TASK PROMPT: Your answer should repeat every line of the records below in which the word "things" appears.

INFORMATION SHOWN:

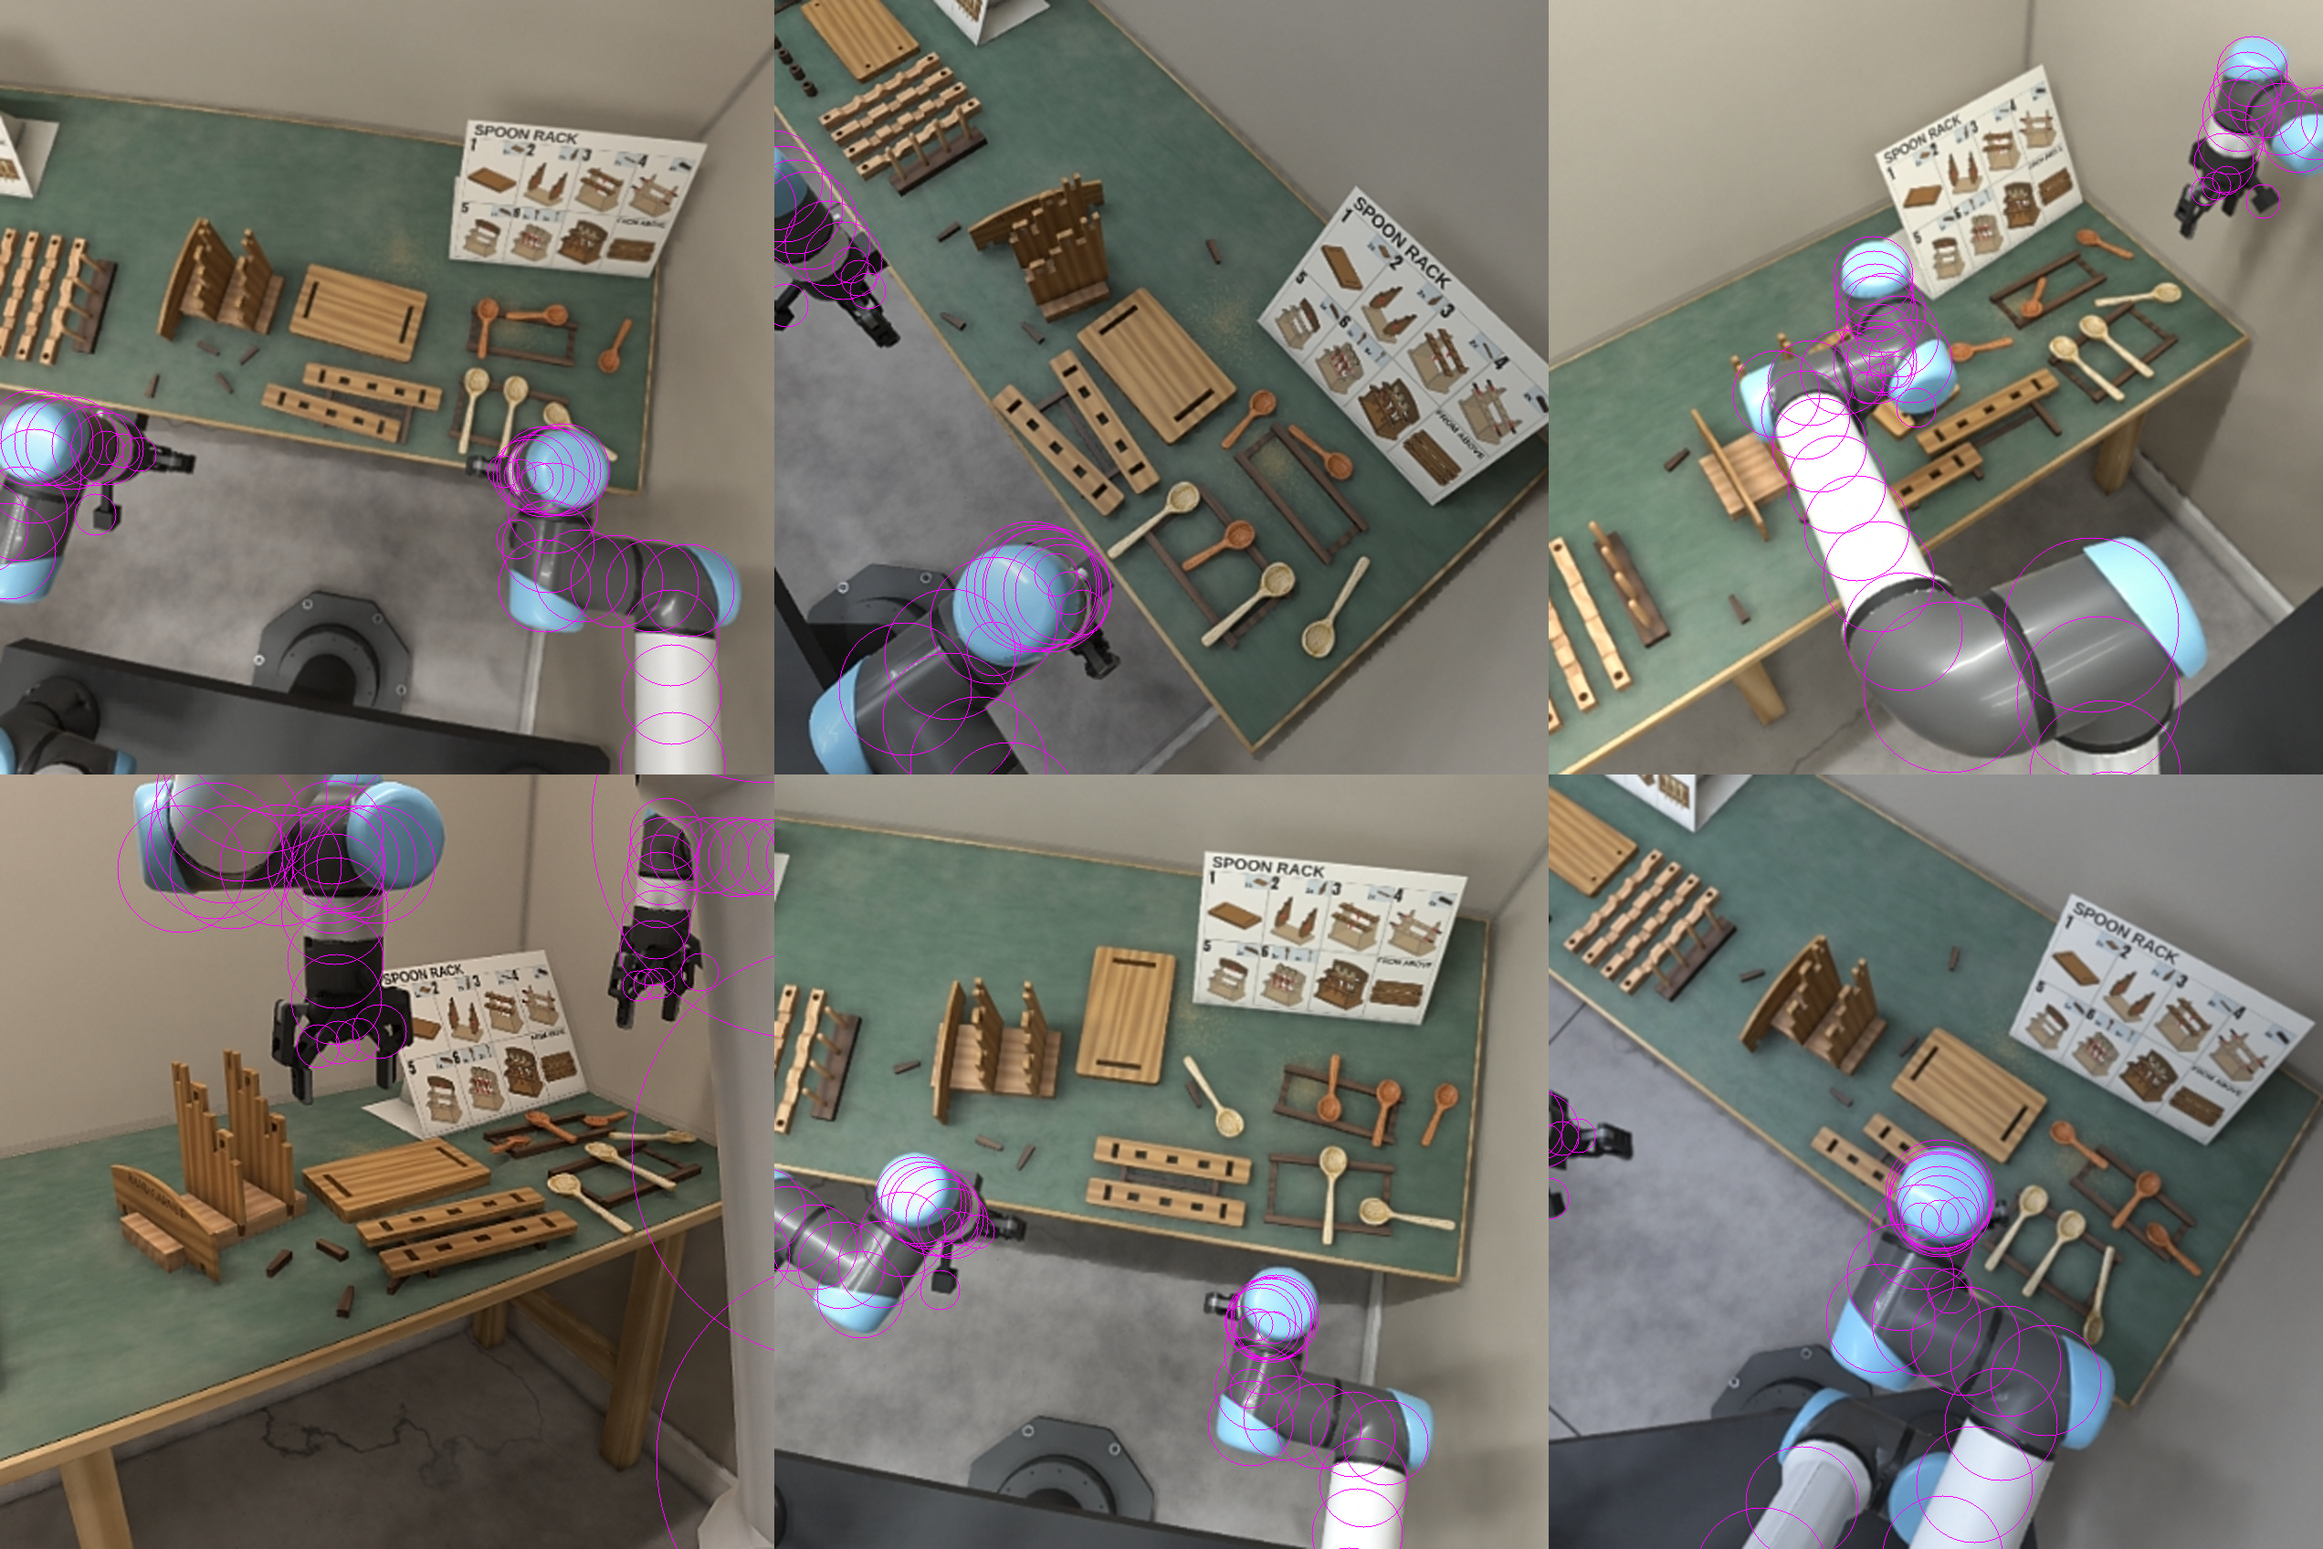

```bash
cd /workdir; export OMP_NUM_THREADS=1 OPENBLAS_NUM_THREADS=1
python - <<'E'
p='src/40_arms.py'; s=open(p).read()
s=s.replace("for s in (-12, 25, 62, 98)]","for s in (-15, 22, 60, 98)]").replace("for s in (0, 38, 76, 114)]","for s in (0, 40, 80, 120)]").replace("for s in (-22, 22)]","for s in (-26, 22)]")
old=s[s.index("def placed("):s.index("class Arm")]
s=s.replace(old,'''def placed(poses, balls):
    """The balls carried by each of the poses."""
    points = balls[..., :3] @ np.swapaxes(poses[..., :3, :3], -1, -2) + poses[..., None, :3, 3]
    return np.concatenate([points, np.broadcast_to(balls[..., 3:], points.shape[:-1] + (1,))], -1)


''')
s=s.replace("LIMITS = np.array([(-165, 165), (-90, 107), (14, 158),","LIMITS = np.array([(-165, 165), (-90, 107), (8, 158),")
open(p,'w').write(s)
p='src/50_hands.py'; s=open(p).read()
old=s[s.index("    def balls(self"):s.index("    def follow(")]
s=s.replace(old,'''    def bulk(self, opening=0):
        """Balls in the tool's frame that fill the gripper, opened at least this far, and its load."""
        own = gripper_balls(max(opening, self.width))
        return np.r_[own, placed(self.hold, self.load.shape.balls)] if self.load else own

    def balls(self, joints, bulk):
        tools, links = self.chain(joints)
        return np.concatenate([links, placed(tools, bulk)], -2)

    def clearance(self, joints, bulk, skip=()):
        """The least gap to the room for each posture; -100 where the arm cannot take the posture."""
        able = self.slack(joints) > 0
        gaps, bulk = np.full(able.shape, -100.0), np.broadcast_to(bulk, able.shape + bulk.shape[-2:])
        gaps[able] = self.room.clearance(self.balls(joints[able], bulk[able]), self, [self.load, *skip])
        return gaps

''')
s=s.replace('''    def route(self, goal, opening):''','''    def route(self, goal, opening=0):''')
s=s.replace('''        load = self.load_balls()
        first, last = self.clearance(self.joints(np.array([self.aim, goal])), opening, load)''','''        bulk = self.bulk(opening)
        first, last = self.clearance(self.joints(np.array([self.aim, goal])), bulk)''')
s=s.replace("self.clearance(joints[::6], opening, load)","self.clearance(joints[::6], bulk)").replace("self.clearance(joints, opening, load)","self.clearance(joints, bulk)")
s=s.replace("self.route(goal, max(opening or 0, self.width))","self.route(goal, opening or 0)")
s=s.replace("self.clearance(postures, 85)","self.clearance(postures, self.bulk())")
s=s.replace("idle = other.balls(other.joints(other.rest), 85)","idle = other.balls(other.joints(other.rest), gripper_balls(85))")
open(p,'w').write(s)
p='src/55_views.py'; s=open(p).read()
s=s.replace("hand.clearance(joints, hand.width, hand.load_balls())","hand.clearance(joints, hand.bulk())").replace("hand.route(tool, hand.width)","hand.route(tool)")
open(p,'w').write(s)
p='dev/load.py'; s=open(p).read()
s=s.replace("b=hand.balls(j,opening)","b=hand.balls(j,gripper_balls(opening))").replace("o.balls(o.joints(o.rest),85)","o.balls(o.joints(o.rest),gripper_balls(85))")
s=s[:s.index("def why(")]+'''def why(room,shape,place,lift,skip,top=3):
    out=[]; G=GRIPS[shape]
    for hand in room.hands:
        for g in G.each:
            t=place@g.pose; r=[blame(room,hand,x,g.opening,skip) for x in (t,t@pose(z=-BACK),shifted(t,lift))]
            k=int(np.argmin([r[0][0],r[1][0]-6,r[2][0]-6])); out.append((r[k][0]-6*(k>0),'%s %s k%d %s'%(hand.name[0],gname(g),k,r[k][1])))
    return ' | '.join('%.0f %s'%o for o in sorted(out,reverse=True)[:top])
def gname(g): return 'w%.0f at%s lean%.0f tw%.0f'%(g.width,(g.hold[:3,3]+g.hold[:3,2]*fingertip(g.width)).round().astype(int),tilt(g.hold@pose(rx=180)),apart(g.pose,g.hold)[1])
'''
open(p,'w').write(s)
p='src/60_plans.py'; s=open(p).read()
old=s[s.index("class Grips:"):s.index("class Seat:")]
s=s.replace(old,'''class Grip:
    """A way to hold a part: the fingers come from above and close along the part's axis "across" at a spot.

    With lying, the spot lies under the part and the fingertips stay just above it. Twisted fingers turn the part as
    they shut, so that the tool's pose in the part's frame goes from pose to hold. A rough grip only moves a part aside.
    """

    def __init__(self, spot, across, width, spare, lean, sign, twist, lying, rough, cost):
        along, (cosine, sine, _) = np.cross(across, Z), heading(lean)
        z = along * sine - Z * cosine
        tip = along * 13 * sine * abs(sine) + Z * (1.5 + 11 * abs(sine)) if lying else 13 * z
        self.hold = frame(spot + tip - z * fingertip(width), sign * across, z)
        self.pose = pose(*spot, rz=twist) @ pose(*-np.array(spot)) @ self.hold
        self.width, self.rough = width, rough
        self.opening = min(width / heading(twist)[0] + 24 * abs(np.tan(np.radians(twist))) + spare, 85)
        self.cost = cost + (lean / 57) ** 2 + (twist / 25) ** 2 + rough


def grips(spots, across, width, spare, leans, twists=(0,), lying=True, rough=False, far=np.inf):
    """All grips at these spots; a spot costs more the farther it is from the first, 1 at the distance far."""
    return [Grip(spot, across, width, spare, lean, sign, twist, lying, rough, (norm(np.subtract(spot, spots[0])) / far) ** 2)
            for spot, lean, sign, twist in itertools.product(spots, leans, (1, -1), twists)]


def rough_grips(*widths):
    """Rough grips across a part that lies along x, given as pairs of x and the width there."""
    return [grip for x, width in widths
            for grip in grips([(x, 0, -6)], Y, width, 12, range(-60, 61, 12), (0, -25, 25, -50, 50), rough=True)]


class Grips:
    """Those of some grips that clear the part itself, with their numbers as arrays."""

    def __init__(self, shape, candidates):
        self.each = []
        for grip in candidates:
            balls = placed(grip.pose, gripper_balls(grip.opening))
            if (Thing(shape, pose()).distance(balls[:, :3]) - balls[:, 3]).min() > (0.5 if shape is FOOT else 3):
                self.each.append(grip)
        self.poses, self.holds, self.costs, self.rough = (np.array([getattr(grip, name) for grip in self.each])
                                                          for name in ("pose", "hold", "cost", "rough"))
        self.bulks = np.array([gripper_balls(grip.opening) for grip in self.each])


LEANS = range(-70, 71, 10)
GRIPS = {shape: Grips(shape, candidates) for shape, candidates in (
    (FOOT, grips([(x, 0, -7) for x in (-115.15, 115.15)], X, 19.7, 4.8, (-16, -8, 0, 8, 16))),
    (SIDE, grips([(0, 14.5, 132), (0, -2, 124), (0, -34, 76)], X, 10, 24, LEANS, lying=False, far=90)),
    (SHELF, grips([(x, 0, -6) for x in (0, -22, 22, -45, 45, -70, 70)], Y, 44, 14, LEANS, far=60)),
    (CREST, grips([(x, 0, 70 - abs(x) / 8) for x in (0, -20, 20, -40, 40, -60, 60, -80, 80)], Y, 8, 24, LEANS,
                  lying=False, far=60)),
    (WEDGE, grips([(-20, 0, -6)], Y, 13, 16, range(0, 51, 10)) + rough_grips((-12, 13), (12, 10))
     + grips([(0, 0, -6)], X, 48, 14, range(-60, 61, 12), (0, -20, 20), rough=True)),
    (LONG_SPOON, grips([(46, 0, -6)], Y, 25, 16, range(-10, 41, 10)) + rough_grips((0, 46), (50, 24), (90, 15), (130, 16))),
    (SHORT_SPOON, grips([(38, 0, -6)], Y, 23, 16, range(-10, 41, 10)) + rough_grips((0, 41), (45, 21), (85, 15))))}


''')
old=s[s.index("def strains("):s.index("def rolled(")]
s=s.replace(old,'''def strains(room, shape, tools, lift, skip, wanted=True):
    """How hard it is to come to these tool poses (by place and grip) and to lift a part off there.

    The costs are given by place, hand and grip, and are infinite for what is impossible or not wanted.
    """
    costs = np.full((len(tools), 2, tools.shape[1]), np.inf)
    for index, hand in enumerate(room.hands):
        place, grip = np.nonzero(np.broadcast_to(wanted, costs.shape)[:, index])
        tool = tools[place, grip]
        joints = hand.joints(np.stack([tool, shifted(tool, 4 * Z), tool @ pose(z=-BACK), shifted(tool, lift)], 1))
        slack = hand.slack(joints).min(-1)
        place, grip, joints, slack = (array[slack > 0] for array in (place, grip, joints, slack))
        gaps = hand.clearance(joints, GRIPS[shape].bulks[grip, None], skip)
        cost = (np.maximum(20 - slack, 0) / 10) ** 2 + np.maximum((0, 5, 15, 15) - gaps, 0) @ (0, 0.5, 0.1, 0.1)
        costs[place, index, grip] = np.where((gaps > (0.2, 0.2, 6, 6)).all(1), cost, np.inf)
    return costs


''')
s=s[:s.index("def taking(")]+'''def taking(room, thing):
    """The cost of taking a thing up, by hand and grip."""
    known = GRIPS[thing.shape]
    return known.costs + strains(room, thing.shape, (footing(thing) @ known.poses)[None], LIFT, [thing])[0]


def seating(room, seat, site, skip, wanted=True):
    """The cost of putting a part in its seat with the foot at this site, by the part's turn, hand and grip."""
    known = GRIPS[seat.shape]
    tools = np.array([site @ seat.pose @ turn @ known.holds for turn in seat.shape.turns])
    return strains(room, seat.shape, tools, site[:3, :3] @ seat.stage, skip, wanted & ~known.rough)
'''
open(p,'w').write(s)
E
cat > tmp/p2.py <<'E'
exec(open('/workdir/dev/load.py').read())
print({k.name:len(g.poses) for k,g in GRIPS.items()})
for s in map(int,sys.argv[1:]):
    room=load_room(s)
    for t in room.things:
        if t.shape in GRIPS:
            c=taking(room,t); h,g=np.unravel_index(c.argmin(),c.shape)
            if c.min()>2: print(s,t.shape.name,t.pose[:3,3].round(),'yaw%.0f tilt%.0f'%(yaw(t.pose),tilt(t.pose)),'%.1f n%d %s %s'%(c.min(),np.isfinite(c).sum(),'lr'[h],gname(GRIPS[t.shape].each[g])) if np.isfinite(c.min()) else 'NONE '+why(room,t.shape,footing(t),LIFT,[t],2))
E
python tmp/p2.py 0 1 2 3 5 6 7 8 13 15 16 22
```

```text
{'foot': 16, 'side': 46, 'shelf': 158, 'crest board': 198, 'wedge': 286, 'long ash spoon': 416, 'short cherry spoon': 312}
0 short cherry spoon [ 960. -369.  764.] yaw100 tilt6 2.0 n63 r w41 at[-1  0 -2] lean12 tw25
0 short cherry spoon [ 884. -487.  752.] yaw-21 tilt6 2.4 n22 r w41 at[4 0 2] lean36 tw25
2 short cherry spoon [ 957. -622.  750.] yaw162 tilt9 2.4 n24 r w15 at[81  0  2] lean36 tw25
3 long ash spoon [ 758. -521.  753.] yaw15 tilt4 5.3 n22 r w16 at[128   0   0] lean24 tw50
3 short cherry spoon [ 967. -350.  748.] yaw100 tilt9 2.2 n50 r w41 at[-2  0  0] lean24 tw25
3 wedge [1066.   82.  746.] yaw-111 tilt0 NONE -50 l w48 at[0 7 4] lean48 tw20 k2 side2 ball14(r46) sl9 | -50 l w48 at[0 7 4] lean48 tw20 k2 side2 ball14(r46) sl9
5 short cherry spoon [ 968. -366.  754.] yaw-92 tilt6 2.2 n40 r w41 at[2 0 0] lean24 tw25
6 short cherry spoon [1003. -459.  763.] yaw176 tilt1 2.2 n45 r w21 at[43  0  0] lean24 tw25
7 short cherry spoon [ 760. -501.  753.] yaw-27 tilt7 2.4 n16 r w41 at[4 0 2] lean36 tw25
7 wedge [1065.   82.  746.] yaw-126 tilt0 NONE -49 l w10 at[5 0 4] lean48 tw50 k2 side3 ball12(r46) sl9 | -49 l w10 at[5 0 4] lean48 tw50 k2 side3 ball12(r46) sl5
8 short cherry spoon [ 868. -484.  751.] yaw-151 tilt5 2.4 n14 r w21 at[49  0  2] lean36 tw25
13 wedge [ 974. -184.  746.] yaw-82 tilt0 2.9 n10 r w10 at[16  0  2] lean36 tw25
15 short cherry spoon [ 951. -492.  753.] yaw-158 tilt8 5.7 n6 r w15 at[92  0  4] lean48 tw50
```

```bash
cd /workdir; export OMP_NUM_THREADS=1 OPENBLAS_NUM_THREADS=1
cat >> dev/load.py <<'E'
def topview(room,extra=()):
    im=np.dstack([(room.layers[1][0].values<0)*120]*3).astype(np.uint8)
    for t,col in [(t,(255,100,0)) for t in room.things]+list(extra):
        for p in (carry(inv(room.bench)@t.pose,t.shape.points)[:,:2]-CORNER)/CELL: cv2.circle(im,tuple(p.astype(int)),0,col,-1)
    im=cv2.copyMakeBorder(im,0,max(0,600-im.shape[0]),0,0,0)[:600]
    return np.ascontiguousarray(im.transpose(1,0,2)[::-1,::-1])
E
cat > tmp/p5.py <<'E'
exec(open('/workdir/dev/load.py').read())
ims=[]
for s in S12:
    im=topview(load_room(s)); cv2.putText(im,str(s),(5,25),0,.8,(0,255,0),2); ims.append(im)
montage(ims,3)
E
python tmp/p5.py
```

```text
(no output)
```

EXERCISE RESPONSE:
    for t in room.things:
    for t,col in [(t,(255,100,0)) for t in room.things]+list(extra):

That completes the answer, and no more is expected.